I know what caused it. I'll fix it soon. Pretty I'll ATM. :/

lil  ·  4224 days ago  ·  link  ·  

Thanks! Floatbox seems to know how to keep his verse intact. Maybe he cut and pasted it from another file. Time for a new writing prompt anyway.

Floatbox  ·  4224 days ago  ·  link  ·  

I noticed the formatting problem as well. You can go back in editing and put four spaces before each line to get the effect fancy courier effect. That trick works in reddit too!
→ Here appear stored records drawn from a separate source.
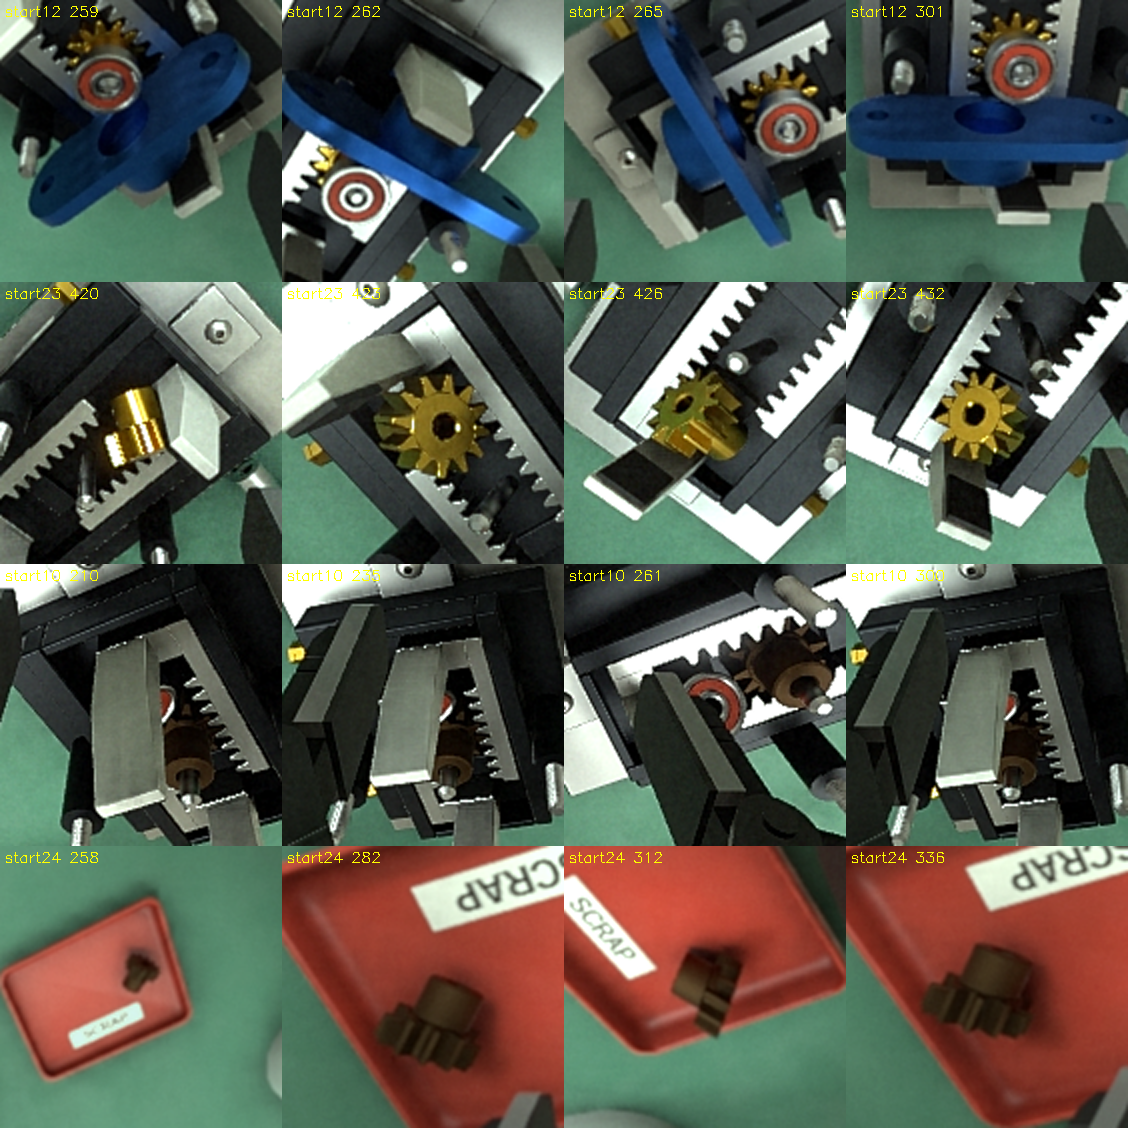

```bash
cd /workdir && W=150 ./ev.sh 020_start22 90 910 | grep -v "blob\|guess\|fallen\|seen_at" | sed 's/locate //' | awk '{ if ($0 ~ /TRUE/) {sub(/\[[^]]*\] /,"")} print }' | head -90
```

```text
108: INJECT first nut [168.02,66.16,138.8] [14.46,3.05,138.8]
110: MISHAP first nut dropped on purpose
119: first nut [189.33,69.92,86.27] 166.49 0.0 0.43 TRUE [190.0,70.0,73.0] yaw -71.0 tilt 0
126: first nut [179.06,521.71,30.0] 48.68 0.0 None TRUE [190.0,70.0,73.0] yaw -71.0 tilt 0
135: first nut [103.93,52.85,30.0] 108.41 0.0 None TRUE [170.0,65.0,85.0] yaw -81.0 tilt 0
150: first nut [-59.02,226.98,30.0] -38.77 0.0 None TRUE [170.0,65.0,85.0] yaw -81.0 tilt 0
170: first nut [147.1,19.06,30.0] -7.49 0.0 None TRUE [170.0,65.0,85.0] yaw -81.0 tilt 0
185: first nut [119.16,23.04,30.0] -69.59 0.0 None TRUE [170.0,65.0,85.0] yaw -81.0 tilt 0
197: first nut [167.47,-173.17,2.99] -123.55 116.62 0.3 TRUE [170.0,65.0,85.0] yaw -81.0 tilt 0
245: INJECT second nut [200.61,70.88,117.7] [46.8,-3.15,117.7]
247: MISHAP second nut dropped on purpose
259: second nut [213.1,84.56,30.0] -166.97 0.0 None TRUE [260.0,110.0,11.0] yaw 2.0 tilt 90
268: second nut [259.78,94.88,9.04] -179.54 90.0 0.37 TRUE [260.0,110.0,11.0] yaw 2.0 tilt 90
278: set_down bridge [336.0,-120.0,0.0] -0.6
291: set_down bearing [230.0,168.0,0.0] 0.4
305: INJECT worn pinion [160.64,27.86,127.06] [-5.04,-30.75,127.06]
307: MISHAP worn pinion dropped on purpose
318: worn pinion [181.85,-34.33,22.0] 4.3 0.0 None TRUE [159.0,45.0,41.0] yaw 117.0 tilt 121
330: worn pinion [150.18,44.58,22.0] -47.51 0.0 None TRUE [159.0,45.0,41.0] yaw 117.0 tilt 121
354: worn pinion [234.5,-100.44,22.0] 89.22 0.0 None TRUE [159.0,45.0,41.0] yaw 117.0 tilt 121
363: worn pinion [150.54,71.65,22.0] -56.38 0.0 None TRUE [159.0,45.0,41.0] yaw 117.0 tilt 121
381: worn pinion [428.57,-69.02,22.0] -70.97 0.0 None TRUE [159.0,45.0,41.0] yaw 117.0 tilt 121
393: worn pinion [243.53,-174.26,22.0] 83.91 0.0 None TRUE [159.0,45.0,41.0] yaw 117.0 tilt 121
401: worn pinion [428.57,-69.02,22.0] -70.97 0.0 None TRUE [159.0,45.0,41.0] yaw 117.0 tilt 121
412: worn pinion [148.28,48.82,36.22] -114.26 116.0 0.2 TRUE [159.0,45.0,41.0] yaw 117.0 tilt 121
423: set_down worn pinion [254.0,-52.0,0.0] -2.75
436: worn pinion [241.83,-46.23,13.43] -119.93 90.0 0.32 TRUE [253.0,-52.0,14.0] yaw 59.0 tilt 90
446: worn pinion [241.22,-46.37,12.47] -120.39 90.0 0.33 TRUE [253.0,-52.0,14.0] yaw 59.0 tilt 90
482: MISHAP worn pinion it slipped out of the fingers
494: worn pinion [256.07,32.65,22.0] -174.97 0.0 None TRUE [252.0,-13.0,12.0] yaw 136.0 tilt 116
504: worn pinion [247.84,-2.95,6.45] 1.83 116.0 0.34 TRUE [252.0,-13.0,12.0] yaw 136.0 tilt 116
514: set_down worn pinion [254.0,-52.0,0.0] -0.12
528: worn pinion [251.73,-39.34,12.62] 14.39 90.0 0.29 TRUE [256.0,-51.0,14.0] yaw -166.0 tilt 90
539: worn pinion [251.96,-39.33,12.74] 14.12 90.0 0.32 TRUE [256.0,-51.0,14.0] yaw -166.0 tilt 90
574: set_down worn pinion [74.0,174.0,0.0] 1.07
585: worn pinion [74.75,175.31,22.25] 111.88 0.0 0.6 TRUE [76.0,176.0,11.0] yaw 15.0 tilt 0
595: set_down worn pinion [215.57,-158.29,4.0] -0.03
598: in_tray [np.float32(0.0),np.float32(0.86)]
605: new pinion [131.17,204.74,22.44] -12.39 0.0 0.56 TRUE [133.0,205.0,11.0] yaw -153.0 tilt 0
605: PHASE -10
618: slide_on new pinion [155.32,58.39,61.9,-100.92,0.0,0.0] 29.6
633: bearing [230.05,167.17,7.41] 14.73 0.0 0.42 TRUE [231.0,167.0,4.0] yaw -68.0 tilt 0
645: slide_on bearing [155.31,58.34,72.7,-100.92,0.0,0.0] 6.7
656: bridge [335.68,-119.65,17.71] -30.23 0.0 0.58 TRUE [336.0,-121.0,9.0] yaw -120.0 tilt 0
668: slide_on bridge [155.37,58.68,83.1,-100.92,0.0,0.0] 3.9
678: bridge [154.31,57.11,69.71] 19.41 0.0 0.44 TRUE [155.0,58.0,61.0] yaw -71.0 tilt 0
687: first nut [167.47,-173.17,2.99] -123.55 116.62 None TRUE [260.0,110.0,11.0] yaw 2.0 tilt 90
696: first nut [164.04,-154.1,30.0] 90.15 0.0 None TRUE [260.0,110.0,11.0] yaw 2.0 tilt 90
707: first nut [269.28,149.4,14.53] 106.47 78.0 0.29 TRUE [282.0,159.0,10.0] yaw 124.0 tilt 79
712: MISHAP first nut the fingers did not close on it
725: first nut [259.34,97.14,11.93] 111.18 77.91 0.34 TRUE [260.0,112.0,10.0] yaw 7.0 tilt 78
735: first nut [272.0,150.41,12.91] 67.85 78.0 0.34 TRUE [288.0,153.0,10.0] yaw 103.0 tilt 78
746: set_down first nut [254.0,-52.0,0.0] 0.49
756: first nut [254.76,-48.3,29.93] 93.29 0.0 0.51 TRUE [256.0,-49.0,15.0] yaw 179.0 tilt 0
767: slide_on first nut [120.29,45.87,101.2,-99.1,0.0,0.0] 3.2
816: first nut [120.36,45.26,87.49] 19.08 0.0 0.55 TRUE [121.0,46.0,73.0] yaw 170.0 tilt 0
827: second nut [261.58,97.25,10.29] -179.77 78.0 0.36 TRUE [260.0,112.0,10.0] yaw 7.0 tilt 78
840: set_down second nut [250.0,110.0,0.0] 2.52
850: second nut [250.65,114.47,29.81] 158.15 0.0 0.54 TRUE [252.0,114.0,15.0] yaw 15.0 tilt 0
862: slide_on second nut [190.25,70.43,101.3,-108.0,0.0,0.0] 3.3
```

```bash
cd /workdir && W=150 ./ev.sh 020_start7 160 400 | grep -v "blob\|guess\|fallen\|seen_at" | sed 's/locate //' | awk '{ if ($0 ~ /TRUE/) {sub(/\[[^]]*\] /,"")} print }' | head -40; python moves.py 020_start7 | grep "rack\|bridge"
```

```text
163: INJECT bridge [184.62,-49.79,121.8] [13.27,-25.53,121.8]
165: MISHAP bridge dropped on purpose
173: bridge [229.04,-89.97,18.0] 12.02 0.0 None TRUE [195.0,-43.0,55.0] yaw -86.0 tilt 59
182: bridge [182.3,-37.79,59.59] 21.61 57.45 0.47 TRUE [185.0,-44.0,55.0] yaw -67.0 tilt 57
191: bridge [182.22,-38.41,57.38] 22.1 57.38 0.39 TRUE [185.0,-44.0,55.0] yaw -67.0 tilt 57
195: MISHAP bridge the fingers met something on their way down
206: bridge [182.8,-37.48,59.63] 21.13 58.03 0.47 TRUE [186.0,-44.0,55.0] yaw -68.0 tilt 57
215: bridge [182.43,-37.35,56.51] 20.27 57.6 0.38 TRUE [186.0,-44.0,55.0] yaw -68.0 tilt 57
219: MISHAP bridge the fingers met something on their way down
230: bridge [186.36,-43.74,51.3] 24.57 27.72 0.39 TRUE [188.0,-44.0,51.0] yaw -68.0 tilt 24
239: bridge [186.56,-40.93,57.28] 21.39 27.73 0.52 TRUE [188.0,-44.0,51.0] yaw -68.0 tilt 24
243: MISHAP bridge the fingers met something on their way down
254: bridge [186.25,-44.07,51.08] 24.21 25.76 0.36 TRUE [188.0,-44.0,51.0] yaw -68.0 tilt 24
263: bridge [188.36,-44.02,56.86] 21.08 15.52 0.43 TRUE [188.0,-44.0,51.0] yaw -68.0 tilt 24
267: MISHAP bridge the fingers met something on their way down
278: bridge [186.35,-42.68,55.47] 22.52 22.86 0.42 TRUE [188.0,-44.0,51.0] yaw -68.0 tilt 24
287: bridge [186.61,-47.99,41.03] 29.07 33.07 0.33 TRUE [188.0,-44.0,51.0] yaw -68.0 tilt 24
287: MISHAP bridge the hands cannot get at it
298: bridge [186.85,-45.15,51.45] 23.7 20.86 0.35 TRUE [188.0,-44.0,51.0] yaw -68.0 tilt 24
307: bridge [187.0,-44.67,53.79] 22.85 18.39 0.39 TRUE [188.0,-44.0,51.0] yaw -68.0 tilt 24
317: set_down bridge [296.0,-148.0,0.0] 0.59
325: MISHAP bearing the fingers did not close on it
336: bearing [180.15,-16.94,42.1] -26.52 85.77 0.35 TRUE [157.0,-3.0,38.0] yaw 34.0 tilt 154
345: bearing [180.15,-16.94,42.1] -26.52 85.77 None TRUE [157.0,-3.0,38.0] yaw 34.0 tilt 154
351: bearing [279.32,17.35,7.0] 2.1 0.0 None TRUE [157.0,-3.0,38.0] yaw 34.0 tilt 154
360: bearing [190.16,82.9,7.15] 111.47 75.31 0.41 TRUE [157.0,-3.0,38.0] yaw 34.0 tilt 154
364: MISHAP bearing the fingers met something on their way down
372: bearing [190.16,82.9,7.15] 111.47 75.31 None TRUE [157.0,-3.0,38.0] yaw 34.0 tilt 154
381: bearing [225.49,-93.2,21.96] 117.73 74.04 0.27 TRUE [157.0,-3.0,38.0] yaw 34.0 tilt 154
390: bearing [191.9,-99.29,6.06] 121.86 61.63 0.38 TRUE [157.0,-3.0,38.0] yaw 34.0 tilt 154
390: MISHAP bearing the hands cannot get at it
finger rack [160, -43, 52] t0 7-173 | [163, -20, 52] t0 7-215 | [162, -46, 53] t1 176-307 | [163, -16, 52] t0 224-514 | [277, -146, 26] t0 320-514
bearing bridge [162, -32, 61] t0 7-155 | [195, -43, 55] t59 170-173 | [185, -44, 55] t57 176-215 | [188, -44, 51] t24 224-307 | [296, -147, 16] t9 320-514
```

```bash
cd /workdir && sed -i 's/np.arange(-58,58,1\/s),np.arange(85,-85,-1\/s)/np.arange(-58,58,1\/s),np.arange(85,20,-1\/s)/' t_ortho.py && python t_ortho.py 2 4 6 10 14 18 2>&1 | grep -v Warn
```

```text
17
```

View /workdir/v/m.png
lil  ·  4227 days ago  ·  link  ·  

    mk, check this out
the capital letters in the middle of TNG's lines and sirwfc718 is a hint to where the lines originally ended. BLOB_CASTLE's poem has also lost it's original structure. I don't recall what wrenauld's poem looked like originally. I looked back at the past work submitted to past #todayswritingprompt and all my lines were turned into paragraphs... but not everyone's. I'll start a new one soon and see if it stays stable.
thenewgreen  ·  4238 days ago  ·  link  ·  

I'm no poet, just enjoy stringing words together and creating some imagery. I suppose I changed the line lengths in order to show a shift in style, it becomes an interaction at that point with actual dialog.

Thanks for the feedback, glad someone read it. BTW, I actually started the poem thinking that "Heaven" could have literally been the name of the store. She could be the owner of the closed store waiting for some good news.